Let’s hope that other communities will be inspired by Aurora’s example to think about ways to integrate newcomers into the fabric of their civic life.

Immigrants from Asia Now Outnumber Those from Mexico

Politicians who are blaming Mexico for sending immigrants to the U.S. might want to notice the latest trend: immigration from Asia.

According to the U.S. Census Bureau, immigrants from China and India have overtaken immigrants from Mexico in the numbers coming to the U.S. The shift has been building for more than a decade, the Census Bureau said in a May release.  Of the 1.2 million newly arrived immigrants, China led with 147,000 followed by India with 129,000 and Mexico with 125,000.

The Census Bureau says this is in contrast to the 2000 census, which counted 402,000 immigrants from Mexico and no more than 84,000 each from China and India.

In addition, according to the Texas State Demographer, the number of Mexican immigrants coming to the state each year has dropped by more than half since 2005.

(Source: Associated Press, Aug. 30, 2015)

What a Few of Our Grantees Tell Us

We asked some of our grantees what small amounts of assistance from LI3 meant to them.  Here are what some of them had to say:

I want to thank LI3 who helped my family to settle in Littleton.  Coming to a new country is like suddenly being blind.  How do we know what to do?  Where do we go?  Who will lead us?  We were so lucky to have a team of people who helped us find our way and to finally live in peace.

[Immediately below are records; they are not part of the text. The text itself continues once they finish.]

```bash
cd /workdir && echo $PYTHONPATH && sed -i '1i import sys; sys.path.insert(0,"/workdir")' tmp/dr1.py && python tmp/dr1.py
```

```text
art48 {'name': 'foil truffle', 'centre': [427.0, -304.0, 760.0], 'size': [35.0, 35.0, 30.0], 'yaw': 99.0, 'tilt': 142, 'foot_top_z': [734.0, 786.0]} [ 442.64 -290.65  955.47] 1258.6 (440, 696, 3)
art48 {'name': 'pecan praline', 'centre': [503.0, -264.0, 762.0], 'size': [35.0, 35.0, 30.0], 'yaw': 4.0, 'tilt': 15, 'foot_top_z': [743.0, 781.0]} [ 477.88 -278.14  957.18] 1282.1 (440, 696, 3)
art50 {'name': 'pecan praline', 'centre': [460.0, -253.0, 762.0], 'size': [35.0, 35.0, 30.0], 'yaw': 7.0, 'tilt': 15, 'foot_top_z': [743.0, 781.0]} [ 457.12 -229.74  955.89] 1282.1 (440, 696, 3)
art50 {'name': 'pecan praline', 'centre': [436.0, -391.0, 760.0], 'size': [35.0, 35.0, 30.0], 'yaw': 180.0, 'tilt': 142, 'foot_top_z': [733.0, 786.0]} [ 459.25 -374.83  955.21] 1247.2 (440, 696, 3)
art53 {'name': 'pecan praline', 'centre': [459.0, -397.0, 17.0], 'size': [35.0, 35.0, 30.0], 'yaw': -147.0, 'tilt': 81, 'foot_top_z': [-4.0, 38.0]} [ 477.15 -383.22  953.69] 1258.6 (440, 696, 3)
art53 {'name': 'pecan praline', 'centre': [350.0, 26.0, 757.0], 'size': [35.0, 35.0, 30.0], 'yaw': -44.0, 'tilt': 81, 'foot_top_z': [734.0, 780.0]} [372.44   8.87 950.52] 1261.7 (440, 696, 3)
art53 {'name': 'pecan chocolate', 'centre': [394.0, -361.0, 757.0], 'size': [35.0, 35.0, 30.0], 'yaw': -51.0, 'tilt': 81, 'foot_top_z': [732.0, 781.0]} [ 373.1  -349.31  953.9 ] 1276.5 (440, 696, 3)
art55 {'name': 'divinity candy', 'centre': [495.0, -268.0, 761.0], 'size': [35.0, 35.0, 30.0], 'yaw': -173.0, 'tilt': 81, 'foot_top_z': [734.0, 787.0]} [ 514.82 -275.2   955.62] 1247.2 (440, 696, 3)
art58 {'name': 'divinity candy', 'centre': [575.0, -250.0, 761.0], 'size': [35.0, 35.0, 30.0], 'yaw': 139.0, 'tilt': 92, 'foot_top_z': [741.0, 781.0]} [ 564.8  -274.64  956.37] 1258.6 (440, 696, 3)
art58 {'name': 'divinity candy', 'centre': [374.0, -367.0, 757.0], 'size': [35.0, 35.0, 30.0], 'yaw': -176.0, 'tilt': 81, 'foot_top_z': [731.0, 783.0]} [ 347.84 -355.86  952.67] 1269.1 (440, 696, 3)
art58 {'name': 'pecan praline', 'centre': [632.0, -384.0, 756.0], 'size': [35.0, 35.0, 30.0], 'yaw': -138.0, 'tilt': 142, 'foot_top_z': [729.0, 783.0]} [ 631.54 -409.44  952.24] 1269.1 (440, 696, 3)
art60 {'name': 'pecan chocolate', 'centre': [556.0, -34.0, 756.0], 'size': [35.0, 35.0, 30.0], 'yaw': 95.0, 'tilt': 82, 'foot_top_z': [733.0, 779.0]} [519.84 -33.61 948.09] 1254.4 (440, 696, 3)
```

  • Raad (refugee from Iraq)

I would like to have more opportunity to improve my family life, career, and for my two children, both born in America.  Becoming a citizen will assist with completing college and I look forward to taking part in my community as a voter.

  • Maria

LI3, thank you very much for the help, especially with providing me the money [for citizenship application].  I was able to pass my test and I truly appreciate your support.  I hope you can continue to help more people like me who need it.  Thank you again and may God bless you.

  • Diana

It is important for me to become a U.S. Citizen so that I can stay here in the United States, close to my children and grandchildren who are all U.S. citizens.

  • Rosa

I spent more than 30 years living in the United States.  I feel part of this country all of my daughters are U.S. Citizens.  I want to start with English classes so I can help my family and give back to this beautiful country.  I plan to volunteer when I can use my native language.

  • Josepha

I very much appreciate the support of LI3 to help me pay for [citizenship application] costs.  I am also very appreciated of this country which is why I want to become a citizen.

  • Julian

I am very greatful for the scholarship as it is a big help to obtain my DACA. This is important to me because this is my opportunity to finish what I started.  I am/will be able to finish my career.  It is a nursing career.  If I cannot do this I will continue with a career in education.  I love to help people and being bilingual this will give me a bigger opportunity to help out in a better way.  Thank you so much for helping me on my way to a better life.

  • Olivier (brought to this country without documents as a young child)

I am very happy to become a citizen.  I will feel bigger and more confident.  I can go to school, get an education and get some benefits.  I will get English education so I can talk with everyone.

  • Esmerelda

Thank you so much for your support of my citizenship [application].  That would not be possible if not for your support.  With all my heart,

  • Claudia

I am very happy.  I am very close to becoming a citizen on August 12.  Thank you for your help.  With all my heart, God bless you always.